The Chavis Regime The Chavis Controversy

August 20, 1994|By Sun staff writer Dana Hedgpeth

1993

April 9 -- The Rev. Benjamin F. Chavis Jr., 45, is named NAACP executive director, the seventh in the association's 84-year history. He goes immediately to Los Angeles and spends five days in Watts housing projects awaiting a verdict in the Rodney King civil rights case.

April 30 -- Attends a "peace summit" of current and former street gang members in Kansas City, Mo.

June 3 -- Promises that "in the not too distant future" the NAACP will have more than 1 million members, up from the 500,000 currently claimed.

July 1 -- Signs agreement with Flagstar Cos. Inc., parent corporation of the Denny's chain, calling for the company to spend $1 billion in the next seven years to increase opportunities for minorities.

July 11 -- At NAACP convention in Indianapolis, outlines broad goals for the organization: a greater emphasis on economic equality for blacks; a revitalized effort to bring in young members, and an increased role in foreign affairs. Announces a $2 million endowment to the group from the foundation of the late Reginald F. Lewis.

Aug. 19 -- Helps plan the 30th anniversary March on Washington. He does not invite black separatist Louis Farrakhan because of outside pressure.

Sept. 16 -- In a show of black unity, he shares the stage at a Congressional Black Caucus conference with Minister Farrakhan, the Rev. Jesse L. Jackson and Rep. Kweisi Mfume to discuss ways to steer black youths away from violence and how to rebuild inner cities.

Oct. 22-26 -- At gang peace summit in Chicago, pledges to improve blacks' lives and urges members of gangs to "lay down their arms."
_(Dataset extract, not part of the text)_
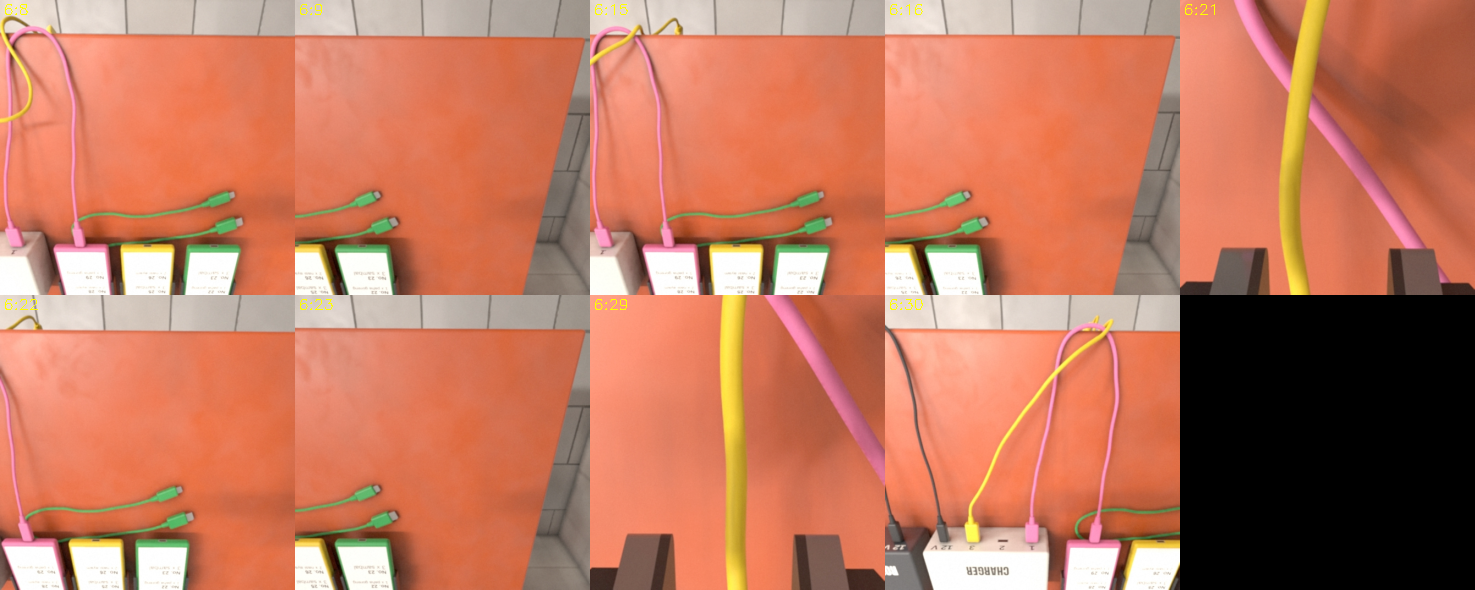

Nov. 12 -- Makes secret deal with Mary E. Stansel, a 49-year-old lawyer and former U.S. Senate aide, for the NAACP to pay up to $82,400 while he helped find her an $80,000-a-year job elsewhere. The settlement provided that, if she received no job offer, the NAACP would pay her an additional $250,000.

Nov. 27 -- Claims membership in NAACP has increased to 615,000, with half of the new members 25 years old or younger.

1994

January -- Orders an 8 percent across-the-board raise for NAACP employees.
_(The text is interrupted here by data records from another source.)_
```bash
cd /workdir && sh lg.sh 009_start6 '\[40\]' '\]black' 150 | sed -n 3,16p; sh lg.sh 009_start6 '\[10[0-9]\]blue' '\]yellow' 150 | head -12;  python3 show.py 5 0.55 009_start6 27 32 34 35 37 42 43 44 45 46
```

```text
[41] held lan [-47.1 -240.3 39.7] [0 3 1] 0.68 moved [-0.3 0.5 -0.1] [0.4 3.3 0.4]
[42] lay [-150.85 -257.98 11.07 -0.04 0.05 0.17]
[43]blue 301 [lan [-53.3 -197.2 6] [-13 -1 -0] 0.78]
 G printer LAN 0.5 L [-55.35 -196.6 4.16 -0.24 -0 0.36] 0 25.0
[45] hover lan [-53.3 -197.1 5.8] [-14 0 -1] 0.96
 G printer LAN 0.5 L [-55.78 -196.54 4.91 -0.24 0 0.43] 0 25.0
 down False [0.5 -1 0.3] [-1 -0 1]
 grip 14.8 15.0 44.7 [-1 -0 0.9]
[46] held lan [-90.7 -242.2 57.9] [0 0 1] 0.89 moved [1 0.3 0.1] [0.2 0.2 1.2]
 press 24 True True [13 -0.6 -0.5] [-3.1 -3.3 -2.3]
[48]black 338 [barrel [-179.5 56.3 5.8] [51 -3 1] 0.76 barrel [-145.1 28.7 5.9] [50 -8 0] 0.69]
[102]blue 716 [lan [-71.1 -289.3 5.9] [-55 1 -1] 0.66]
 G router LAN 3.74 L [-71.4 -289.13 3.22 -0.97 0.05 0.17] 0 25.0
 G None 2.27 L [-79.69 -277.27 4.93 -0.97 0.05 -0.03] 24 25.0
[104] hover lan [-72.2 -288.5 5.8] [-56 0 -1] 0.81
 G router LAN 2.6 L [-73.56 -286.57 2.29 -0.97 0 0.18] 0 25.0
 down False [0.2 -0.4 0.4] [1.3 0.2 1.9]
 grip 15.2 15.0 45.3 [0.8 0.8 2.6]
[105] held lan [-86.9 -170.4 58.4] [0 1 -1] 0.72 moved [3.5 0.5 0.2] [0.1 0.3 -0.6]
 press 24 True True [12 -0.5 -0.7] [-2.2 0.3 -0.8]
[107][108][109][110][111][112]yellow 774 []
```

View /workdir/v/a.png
Jan. 16 -- Denounces in a Smithsonian Institution speech anti-Semitic remarks by Nation of Islam spokesman Khallid Abdul Muhammad.

Feb. 4 -- Says the NAACP is "satisfied" with Minister Farrakhan's discipline of Mr. Muhammad.
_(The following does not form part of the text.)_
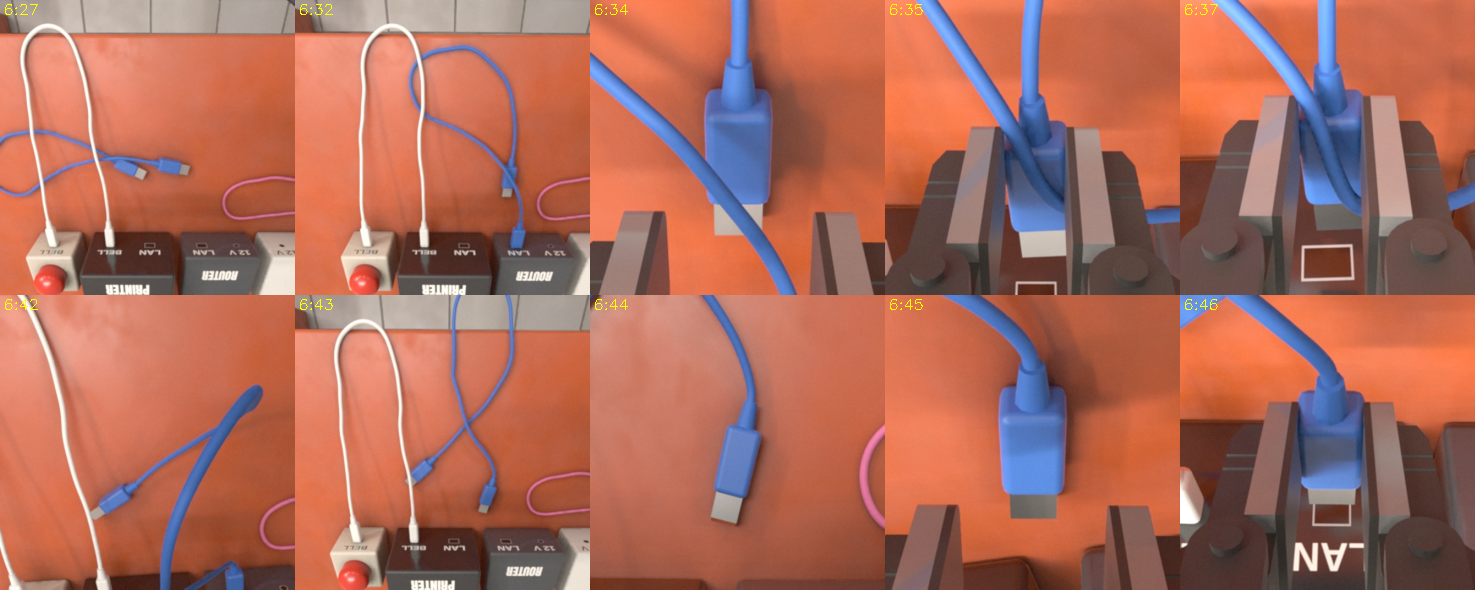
Feb. 17 -- Meets in New York with leaders of the Anti-Defamation League of B'nai B'rith.

April 8 -- Dr. Chavis holds meeting with some 25 black nationalists in Detroit without telling NAACP board.

May -- NAACP treasurer tells board members that, at the end of March, the civil rights group had a $2.7 million deficit.

June 12 -- A three-day National African-American Leadership Summit begins at NAACP headquarters, with Minister Farrakhan attendance.

June 14 -- Leadership conference ends and Dr. Chavis declares it a "victory." He claims NAACP membership increased 5,000 a day because of the summit.

June 24 -- Dismisses 10 NAACP Baltimore employees to cut costs.

June 30 -- Ms. Stansel files a lawsuit in District of Columbia Superior Court, alleging that Dr. Chavis and the NAACP reneged on the November 1993 agreement.

July 10 -- Dr. Chavis lashes out at media critics and vows to keep charting a new course for the NAACP as group's 85th annual convention opens in Chicago. Says that membership has risen from 490,000 to 675,000 during his tenure.

July 12 -- NAACP delegates vote to establish an office in South Africa and reject the anti-Chavis candidacy of C. DeLores Tucker.

July 20 -- He and the NAACP file a counterclaim against Ms. Stansel.

July 31 -- At a news conference in Atlanta, he denies that he sexually harassed Ms. Stansel and says he agreed to pay her up to $332,400 to "protect the NAACP."

Aug. 5 -- Releases letter from Rose M. Sanders, an Alabama lawyer who represented Ms. Stansel, that he says proves sexual harassment was not an issue in the case.

Aug. 17 -- Defends his leadership at a unity rally with about 800 supporters in Brooklyn, N.Y.

Aug. 19 -- A second woman who has accused Dr. Chavis of sexual harassment and wrongful discharge is identified in media reports. The woman, Susan Tisdale, appears at a news conference with Dr. Chavis later in the day and says her concerns have been resolved.